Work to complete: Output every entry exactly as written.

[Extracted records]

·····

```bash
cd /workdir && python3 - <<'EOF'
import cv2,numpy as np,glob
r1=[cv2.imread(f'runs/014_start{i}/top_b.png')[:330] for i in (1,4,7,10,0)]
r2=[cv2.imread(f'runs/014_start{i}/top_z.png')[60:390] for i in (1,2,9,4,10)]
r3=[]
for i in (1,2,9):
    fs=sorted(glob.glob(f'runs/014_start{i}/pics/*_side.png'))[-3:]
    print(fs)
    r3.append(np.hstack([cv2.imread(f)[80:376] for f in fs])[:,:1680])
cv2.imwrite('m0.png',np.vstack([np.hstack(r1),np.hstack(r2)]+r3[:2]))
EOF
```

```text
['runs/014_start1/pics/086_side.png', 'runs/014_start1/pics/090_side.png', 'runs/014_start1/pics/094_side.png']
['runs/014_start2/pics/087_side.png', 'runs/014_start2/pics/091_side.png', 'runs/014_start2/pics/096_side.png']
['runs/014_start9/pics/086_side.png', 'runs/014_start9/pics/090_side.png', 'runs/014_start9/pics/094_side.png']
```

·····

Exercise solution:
```bash
cd /workdir && python3 - <<'EOF'
import cv2,numpy as np,glob
r1=[cv2.imread(f'runs/014_start{i}/top_b.png')[:330] for i in (1,4,7,10,0)]
r2=[cv2.imread(f'runs/014_start{i}/top_z.png')[60:390] for i in (1,2,9,4,10)]
r3=[]
for i in (1,2,9):
    fs=sorted(glob.glob(f'runs/014_start{i}/pics/*_side.png'))[-3:]
    print(fs)
    r3.append(np.hstack([cv2.imread(f)[80:376] for f in fs])[:,:1680])
cv2.imwrite('m0.png',np.vstack([np.hstack(r1),np.hstack(r2)]+r3[:2]))
EOF
```

```text
['runs/014_start1/pics/086_side.png', 'runs/014_start1/pics/090_side.png', 'runs/014_start1/pics/094_side.png']
['runs/014_start2/pics/087_side.png', 'runs/014_start2/pics/091_side.png', 'runs/014_start2/pics/096_side.png']
['runs/014_start9/pics/086_side.png', 'runs/014_start9/pics/090_side.png', 'runs/014_start9/pics/094_side.png']
```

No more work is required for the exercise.